水牙たちは収容所の門に接近した。『錬金塔』に捕捉されないように雷牙のクラウド・シップはぶ厚い雲をまとい、収容所の端の見張り塔に雷を落とした。凄まじい光と音で、石造りの見張り塔はもろくも崩れ落ち、本館から所員たちが走ってきた。水牙は騒ぎに乗じて収容所内に潜入し、雷が落ちていない方の収容所に向かった。
「水流!」
水牙は強烈な水の力を剣に付加し、収容所の鉄の扉を真っ二つにした。不意をつかれた守衛たちをあっさり打ち倒し、牢の扉を開けた。
「さあ、外に出るんだ。船が待っている」と言って、囚人たちの後から外に向かった。
塀の外の堀では、ドウェインの用意した船が囚人の到着を待っていた。
「早くしないと氾濫しますね」とドウェインが心配そうに言った。
二回目、三回目の雷が落ち、もう一つの見張り塔とドウェインたちが待機している側の塀が破壊された。
収容所の外に出ようとすると背後から収容所員たちが追いかけてきた。「止まらんと発砲するぞ」という声とともに銃声が響いた。
「水壁!」
水の壁が目の前に広がり銃弾は吸収された。
「水弾!」
続いて水の礫を追っ手に撃ち込んだ。追っ手の所員たちは、礫の勢いで後方に弾き飛ばされた。
叩きつけるような雨の中を水牙たちは走った。
「よし、あの塀の切れ目から外に出るんだ――ところでシェイ将軍の居場所を誰か知っているか?」
「地下の独房だ」と一人の囚人が言った。「だが何階にあるかはわからない」
「ありがとう――あなた方は急いで船に乗って」
水牙は上空に合図をした。
「雷牙、もう一暴れだ」
クラウド・シップは本館側の二つの見張り塔にも雷を落とした。ようやく収容所側でもこれが自然現象ではなく敵の攻撃だと気付き、ウォーグリッヒ始め所員たちが大雨の中に姿を現した。

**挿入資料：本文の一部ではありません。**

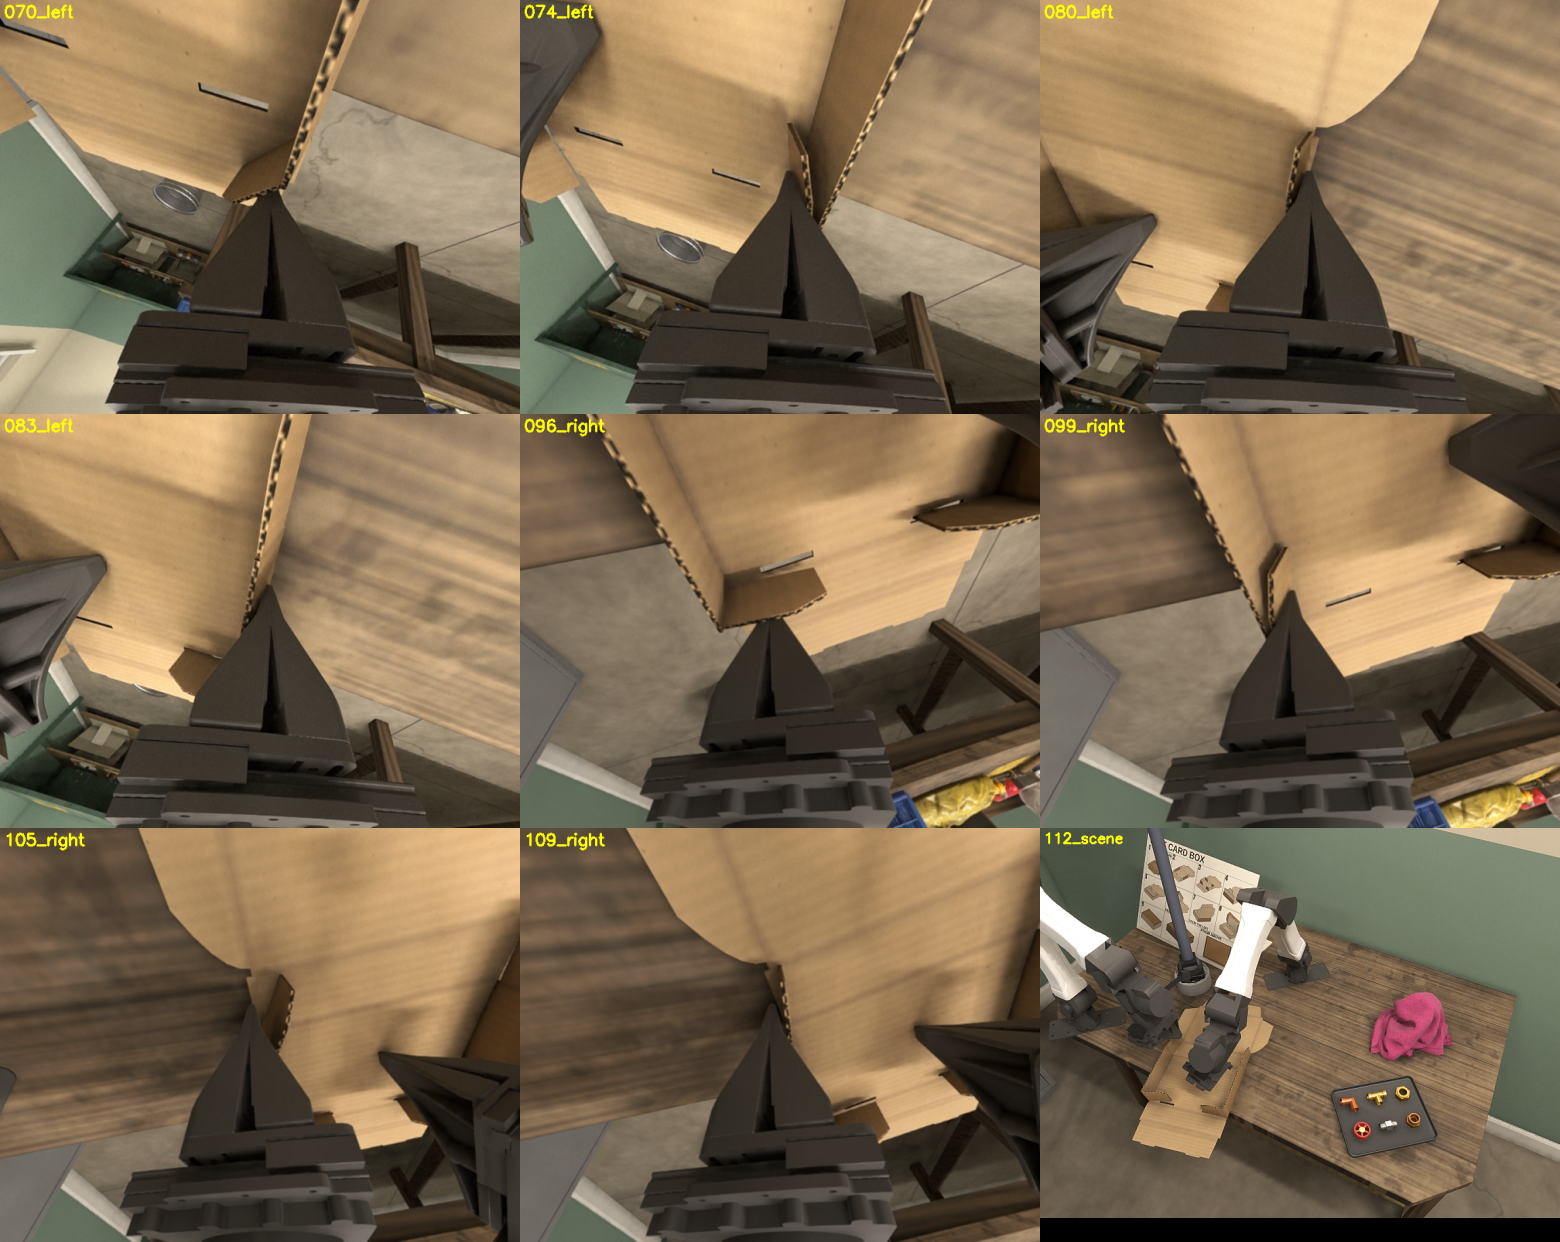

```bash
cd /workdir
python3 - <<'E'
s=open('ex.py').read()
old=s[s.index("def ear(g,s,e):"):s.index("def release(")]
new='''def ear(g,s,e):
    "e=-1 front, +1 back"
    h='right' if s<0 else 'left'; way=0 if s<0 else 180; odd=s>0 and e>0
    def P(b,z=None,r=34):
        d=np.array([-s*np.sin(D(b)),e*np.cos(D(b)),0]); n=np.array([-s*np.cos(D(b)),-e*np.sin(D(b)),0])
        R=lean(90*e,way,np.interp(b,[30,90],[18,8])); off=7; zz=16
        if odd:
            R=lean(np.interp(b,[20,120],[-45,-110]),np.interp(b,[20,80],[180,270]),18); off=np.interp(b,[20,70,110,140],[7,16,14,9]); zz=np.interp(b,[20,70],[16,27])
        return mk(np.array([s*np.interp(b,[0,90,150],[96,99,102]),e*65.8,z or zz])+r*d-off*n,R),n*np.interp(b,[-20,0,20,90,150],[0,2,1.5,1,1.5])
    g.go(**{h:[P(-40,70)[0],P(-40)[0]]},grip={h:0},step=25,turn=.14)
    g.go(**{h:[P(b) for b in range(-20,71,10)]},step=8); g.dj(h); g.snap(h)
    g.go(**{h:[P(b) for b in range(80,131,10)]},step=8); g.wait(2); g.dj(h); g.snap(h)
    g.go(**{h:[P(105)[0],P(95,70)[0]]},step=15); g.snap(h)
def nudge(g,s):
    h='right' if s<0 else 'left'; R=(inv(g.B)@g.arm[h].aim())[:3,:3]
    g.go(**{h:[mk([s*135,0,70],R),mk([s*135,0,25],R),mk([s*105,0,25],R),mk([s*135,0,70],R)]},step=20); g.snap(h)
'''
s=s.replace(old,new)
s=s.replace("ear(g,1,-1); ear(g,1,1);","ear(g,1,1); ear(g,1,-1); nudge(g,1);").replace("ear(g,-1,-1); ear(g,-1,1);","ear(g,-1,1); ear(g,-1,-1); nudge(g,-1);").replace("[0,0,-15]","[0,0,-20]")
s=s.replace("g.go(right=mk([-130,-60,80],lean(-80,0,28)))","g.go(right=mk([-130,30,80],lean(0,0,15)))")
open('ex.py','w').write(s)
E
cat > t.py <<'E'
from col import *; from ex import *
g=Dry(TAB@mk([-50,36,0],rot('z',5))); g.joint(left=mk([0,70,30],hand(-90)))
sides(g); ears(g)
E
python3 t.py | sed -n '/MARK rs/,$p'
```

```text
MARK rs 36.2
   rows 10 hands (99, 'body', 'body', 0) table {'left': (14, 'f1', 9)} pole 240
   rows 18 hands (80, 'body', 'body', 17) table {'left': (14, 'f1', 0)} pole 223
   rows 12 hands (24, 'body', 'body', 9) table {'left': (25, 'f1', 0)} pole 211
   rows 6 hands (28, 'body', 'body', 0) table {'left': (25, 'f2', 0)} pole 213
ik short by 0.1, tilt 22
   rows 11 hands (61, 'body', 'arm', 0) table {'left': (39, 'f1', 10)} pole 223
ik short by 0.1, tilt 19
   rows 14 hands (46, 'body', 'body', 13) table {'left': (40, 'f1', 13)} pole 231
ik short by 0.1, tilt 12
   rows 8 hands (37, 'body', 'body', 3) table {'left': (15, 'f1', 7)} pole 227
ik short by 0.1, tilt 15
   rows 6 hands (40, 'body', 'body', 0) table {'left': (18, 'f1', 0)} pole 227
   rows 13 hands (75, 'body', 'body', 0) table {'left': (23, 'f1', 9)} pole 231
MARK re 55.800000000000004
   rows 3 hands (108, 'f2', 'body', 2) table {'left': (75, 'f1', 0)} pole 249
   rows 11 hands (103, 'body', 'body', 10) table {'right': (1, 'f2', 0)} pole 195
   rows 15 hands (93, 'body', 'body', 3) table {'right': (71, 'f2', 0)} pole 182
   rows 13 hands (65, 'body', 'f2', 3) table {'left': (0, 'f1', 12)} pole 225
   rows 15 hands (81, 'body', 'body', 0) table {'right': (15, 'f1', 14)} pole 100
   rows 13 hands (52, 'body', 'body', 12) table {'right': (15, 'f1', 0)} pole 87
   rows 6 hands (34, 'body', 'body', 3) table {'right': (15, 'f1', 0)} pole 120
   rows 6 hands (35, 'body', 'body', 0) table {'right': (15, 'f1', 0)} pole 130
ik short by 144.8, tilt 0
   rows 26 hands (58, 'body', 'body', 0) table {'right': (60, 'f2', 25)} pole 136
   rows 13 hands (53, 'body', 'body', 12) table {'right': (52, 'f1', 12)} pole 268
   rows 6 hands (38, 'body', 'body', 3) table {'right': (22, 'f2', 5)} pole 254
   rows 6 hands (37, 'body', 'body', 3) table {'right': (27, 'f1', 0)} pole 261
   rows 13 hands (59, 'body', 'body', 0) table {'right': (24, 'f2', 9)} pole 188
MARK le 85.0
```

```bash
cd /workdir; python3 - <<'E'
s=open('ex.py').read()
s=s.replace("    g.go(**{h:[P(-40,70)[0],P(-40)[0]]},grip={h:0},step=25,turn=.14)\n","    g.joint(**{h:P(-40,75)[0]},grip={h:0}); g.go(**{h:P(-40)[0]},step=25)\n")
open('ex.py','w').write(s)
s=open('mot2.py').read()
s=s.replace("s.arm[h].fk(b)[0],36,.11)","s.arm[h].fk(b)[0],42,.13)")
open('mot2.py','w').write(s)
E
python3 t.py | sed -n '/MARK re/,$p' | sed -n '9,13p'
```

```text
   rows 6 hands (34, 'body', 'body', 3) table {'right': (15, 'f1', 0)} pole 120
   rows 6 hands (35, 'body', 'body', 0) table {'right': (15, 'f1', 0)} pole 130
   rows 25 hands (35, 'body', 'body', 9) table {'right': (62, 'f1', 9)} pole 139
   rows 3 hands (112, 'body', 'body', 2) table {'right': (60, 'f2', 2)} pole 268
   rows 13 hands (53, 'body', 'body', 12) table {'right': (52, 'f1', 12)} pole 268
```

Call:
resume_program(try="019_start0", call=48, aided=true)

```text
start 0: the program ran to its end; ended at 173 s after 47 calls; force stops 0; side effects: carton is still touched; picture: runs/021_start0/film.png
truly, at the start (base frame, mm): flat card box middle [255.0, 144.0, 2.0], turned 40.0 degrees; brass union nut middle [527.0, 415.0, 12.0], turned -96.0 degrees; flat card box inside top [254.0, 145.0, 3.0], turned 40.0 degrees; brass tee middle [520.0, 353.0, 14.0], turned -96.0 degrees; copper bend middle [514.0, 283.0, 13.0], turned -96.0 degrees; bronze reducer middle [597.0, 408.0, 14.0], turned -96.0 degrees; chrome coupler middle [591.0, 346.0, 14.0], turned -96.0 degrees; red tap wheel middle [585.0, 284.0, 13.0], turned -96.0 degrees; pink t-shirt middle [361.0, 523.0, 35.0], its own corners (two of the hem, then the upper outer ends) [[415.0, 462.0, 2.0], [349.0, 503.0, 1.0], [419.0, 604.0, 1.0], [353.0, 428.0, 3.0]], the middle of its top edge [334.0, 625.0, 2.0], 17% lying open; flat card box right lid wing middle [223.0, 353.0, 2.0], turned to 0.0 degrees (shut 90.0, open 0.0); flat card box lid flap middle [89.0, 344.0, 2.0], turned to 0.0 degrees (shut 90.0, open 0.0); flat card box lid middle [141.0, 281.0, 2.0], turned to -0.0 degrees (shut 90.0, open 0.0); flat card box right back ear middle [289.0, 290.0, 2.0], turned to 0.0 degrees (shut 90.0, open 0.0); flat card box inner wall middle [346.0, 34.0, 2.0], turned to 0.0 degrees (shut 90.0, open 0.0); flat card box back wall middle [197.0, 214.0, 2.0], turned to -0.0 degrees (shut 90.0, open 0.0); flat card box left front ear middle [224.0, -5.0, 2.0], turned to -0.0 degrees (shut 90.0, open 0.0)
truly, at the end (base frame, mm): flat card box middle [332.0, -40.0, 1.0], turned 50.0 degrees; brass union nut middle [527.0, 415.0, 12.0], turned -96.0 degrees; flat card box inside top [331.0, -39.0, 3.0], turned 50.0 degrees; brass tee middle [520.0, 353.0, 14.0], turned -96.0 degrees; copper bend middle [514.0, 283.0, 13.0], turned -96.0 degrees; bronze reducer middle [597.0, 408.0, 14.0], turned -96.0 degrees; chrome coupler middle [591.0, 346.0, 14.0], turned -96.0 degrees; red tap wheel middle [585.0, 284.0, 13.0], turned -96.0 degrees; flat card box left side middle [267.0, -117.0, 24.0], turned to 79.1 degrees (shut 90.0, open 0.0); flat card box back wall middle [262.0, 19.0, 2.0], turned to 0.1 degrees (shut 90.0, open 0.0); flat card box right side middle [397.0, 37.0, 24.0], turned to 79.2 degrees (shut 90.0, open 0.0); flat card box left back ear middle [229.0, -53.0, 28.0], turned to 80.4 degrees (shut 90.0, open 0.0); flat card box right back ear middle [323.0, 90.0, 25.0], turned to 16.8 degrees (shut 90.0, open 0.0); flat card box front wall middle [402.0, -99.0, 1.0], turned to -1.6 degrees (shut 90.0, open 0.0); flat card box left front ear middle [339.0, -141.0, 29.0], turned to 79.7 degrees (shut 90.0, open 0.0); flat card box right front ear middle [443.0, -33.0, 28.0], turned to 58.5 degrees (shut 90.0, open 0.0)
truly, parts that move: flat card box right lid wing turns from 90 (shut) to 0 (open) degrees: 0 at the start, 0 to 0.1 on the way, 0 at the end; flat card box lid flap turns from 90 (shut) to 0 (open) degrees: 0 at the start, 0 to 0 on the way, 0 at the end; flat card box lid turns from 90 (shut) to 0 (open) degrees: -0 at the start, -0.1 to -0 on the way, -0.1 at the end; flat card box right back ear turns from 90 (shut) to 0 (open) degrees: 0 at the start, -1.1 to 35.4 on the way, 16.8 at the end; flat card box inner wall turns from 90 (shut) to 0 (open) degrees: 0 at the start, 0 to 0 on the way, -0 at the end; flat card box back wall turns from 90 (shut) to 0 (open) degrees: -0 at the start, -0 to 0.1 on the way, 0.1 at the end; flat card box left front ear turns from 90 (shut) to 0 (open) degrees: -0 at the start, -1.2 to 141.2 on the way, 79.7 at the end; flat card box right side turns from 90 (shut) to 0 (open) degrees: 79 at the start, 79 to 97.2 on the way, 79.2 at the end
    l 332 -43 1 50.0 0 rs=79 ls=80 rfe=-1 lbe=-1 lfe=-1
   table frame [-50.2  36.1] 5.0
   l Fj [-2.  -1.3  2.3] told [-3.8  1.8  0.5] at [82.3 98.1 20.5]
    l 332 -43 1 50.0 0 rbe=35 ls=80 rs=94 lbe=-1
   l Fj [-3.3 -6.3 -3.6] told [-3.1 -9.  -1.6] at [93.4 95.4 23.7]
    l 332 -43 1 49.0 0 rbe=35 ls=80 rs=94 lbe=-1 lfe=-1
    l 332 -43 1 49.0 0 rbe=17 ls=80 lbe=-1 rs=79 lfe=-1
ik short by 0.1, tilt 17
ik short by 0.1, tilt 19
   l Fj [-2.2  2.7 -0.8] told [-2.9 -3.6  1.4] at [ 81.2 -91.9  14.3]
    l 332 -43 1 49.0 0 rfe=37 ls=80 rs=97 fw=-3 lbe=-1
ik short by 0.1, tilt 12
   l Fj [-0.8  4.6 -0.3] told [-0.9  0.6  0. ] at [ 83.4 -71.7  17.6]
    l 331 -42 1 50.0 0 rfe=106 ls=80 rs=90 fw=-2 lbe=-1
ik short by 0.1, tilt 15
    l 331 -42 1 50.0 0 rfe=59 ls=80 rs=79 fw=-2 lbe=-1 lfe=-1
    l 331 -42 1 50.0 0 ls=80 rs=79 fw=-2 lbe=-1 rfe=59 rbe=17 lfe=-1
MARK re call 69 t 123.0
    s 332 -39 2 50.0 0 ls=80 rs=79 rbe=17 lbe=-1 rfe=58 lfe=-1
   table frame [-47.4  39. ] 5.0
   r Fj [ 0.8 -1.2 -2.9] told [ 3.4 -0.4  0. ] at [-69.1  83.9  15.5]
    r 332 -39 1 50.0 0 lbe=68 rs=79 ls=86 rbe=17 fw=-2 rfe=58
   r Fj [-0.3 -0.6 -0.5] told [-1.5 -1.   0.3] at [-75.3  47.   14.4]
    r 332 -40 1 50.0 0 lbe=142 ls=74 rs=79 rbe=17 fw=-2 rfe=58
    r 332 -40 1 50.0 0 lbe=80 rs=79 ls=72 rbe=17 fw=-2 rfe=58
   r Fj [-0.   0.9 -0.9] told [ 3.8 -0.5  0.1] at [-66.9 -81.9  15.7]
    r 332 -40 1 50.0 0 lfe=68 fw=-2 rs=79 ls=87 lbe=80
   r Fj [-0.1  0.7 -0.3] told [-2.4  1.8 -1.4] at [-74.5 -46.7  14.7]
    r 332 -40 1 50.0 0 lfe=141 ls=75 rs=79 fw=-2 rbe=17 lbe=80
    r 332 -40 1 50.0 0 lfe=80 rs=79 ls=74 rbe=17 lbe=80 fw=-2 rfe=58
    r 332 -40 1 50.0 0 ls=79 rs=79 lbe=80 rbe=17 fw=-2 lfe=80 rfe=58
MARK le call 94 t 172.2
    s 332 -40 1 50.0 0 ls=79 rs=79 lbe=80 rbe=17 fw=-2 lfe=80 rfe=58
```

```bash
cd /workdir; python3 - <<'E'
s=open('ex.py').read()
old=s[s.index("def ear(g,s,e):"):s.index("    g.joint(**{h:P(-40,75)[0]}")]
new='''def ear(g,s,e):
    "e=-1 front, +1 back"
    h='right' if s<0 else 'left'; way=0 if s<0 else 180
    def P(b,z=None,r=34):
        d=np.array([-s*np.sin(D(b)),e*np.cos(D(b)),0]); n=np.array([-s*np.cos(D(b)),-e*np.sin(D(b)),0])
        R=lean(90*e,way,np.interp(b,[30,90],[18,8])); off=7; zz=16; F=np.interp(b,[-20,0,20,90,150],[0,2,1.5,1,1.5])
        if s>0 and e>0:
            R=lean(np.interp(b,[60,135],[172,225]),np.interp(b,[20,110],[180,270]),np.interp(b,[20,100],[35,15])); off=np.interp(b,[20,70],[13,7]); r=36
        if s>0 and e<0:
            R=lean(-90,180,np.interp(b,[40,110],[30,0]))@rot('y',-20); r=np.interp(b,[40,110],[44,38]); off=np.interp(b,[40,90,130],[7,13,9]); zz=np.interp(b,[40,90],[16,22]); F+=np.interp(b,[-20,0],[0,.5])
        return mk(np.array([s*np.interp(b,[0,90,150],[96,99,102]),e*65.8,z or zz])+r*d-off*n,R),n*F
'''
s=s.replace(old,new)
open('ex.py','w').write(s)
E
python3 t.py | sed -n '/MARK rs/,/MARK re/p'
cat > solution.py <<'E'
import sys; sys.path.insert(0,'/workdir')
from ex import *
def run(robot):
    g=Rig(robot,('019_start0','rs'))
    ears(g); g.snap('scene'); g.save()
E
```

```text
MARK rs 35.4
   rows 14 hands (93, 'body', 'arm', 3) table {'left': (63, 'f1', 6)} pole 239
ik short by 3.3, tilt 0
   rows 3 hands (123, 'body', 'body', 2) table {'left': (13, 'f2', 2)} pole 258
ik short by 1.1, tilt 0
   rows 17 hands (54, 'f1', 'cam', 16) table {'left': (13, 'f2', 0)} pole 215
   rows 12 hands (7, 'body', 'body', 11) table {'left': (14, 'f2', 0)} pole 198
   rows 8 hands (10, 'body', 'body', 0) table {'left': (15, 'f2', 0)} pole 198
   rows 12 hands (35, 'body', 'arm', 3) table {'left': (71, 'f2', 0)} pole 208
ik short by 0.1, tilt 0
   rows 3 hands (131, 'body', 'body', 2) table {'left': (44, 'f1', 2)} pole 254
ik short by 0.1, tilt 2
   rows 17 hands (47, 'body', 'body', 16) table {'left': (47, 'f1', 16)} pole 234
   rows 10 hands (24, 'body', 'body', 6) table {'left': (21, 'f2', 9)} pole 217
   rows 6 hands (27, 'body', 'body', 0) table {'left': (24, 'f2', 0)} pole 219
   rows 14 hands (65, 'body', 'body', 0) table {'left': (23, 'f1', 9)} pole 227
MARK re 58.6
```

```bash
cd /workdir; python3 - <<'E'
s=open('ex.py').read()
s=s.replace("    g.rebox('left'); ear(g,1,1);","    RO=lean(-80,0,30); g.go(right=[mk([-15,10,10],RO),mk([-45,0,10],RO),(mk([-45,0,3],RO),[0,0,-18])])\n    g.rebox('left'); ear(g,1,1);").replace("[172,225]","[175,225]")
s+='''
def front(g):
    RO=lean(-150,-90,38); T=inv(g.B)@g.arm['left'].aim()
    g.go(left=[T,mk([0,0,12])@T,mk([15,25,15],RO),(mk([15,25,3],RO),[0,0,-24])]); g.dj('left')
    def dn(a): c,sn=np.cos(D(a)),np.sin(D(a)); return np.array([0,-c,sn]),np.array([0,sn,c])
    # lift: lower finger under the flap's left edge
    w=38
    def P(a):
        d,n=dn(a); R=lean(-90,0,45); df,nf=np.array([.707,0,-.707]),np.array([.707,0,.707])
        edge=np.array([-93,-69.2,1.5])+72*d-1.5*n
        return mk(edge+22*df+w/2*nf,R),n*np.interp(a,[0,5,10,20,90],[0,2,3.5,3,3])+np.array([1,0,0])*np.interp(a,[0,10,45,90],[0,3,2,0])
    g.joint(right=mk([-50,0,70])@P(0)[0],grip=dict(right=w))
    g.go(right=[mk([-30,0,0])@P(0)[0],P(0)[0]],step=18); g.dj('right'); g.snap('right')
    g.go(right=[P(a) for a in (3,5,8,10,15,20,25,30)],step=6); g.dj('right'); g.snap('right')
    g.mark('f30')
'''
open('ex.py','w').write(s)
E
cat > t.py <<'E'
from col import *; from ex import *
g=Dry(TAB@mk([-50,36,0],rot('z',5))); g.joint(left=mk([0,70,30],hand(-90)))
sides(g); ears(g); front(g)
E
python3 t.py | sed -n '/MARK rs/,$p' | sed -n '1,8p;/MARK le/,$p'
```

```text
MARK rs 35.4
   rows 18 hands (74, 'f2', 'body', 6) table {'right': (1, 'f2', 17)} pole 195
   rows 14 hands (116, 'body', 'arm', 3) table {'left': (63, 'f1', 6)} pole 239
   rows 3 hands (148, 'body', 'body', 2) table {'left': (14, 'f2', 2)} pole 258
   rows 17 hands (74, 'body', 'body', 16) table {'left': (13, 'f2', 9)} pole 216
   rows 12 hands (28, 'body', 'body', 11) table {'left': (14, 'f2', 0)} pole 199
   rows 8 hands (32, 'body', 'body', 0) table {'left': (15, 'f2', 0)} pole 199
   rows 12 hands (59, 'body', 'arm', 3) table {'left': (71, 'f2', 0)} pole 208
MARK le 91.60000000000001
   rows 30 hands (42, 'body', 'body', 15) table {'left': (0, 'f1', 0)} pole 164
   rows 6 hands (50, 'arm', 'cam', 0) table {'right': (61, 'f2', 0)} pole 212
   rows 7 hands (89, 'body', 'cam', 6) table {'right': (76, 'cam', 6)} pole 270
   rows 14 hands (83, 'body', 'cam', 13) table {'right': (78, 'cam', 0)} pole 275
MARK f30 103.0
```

水牙は大急ぎでもう一つの収容棟に入って、水流剣で牢屋の扉を破壊して回った。
「東に船が待機しています。そちらまで走って」と叫び、囚人たちを船まで先導した。
本館から出た追っ手たちはぬかるみに足を取られて往生した。水牙は囚人たちに船の方向を指差すと、自らは本館の方に走った。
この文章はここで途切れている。